Corporate Solutions growth plans on track -- Corporate Solutions posted a quarterly profit of USD 26 million (vs. USD 52 million). Premiums earned rose by 22% to USD 536 million (vs. USD 439 million). This is in line with the Business Unit's growth plans. Higher-than-expected claims from natural catastrophes and man-made disasters in the quarter were partly offset by investment income. The combined ratio for the quarter increased to 110.4% (vs. 99.5%).

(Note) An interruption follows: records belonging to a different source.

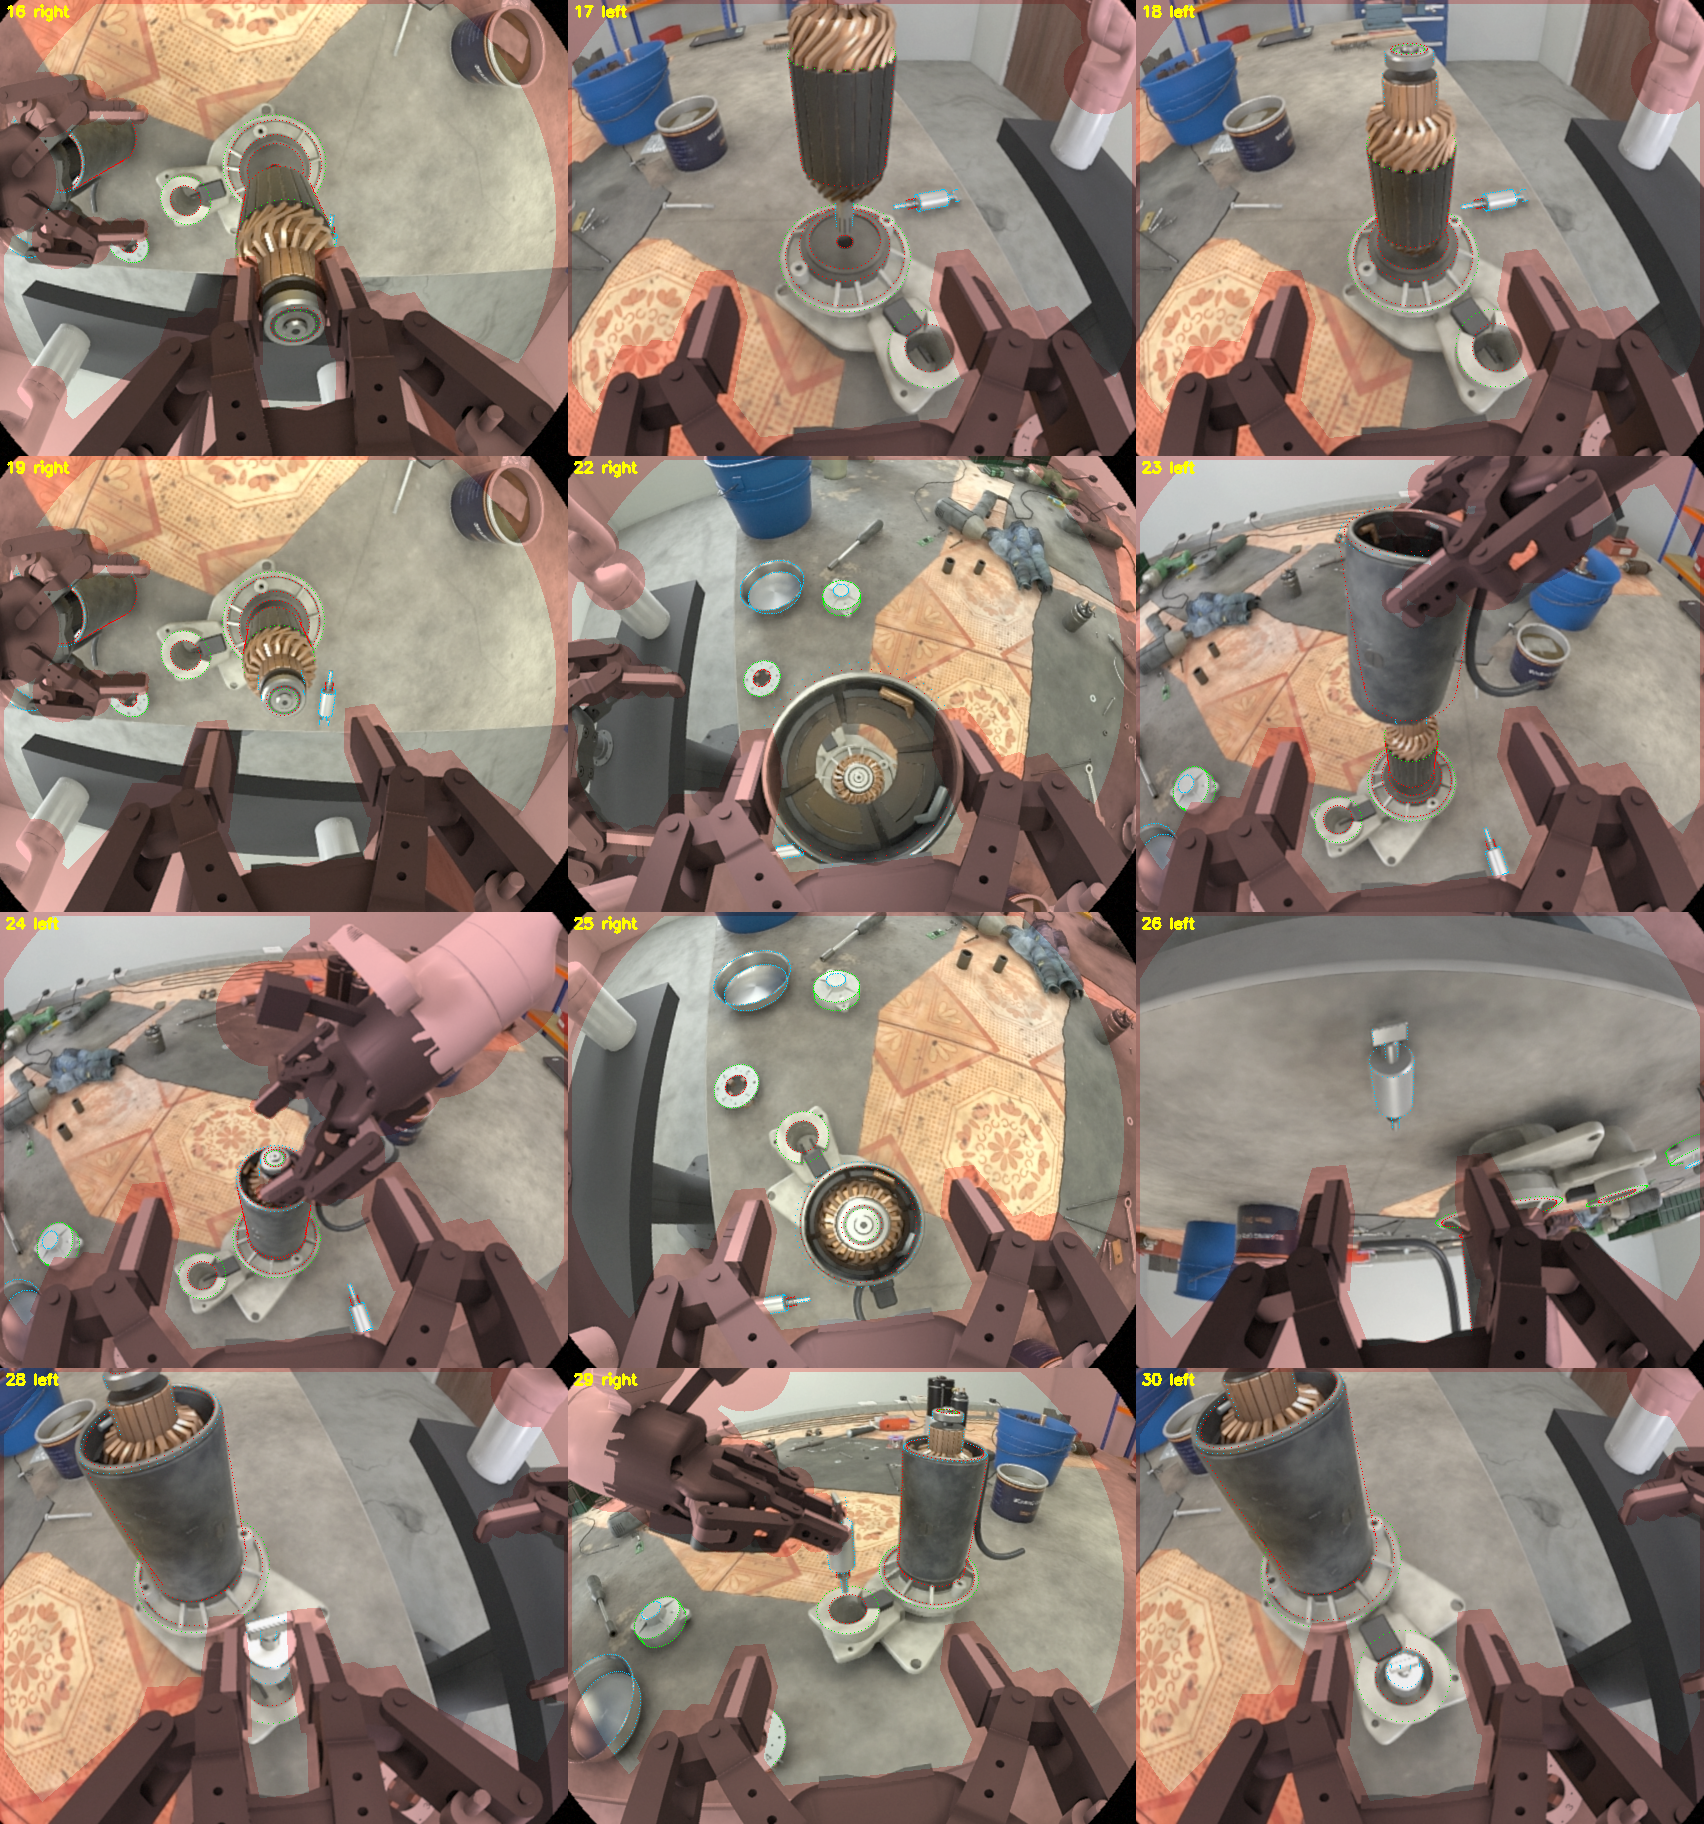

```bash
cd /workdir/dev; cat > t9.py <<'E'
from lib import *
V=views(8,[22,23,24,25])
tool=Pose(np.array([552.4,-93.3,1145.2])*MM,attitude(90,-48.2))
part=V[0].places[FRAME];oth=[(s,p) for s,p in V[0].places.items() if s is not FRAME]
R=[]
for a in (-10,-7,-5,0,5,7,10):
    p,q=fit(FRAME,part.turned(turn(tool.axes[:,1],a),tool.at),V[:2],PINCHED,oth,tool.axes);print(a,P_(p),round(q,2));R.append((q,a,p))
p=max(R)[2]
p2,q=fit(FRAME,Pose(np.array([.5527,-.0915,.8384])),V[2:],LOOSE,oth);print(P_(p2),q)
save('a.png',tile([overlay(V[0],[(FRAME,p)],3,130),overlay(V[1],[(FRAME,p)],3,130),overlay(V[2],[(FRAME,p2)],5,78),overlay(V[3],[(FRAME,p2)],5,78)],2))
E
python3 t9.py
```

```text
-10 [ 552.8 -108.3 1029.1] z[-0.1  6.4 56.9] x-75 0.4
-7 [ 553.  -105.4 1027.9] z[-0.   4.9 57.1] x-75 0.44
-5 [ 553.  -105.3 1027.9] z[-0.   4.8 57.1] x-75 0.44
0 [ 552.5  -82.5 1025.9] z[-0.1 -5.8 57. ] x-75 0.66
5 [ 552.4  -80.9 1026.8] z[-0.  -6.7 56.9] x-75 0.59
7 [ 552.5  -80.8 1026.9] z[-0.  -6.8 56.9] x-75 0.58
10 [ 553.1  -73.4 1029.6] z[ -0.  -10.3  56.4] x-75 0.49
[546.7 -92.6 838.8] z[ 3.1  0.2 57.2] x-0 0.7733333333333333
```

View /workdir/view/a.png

Admin Re result impacted by loss from sale of US business -- Admin Re reported a loss of USD 916 million in the quarter due to the loss of USD 1.0 billion from the sale of the Admin Re US business (REALIC) to Jackson National Life. This impact is higher than the figures previously estimated in the announcement of the transaction on 31 May 2012, principally due to the fall in interest rates in June. This does not affect the capital benefits of the transaction, but will continue to vary through to closing. Admin Re shareholders' equity reduced from USD 7.4 billion at the end of Q1 2012 to USD 6.6 billion, the loss on sale being partly offset by rising unrealised gains due to lower interest rates in Q2. The sale of the Admin Re US business to Jackson National Life is expected to be completed in the second half of 2012. The transaction is expected to result in a USD 0.9 billion dividend to Swiss Re Ltd, unlocking capital for re-deployment across the Swiss Re Group.
Successful July renewals in Americas and Australia/New Zealand -- Swiss Re saw a successful renewal period in July, which was focused on the Americas, Australia and New Zealand and comprises 20% of the Group's reinsurance annual treaty premiums. The Group saw economic rate increases of 3% in this renewal season over last year’s already strong levels. Overall, the portfolio grew by 7% in volume. Rates continued to rise, especially in Cat XL business in the US, and in key markets of Latin America as well as Australia and New Zealand. Swiss Re has also been able to take advantage of increasing prices in casualty lines in some markets. Swiss Re expects this trend to continue.
Swiss Re has also revised upwards its estimates of premium volume increases for the January and April renewals. Year to date, it estimates that premium volumes have increased by USD 2.9 billion or 24%.
Continued focus on growth in developed and high-growth markets -- The current economic conditions and low interest rates are creating challenges for many businesses, including Swiss Re's clients. At the same time, underlying growth in high-growth markets remains robust despite signs of moderate slowdown in some economies. With its new structure, brand value, strong capitalisation and innovation power, Swiss Re is well positioned to benefit from opportunities in developed and high-growth markets, both in the private as well as in the public sectors.
Michel M. Liès says: "We are looking to grow our share of business from high-growth markets from the current 15% to 20-25% by 2015. We will make the necessary investments to achieve this shift. Profitable growth in these markets is a ‘must’, as they will play an important role in achieving the five-year financial targets, the Group’s top priority. However, we will not neglect our client base in developed markets. We will capture profitable growth opportunities wherever they arise."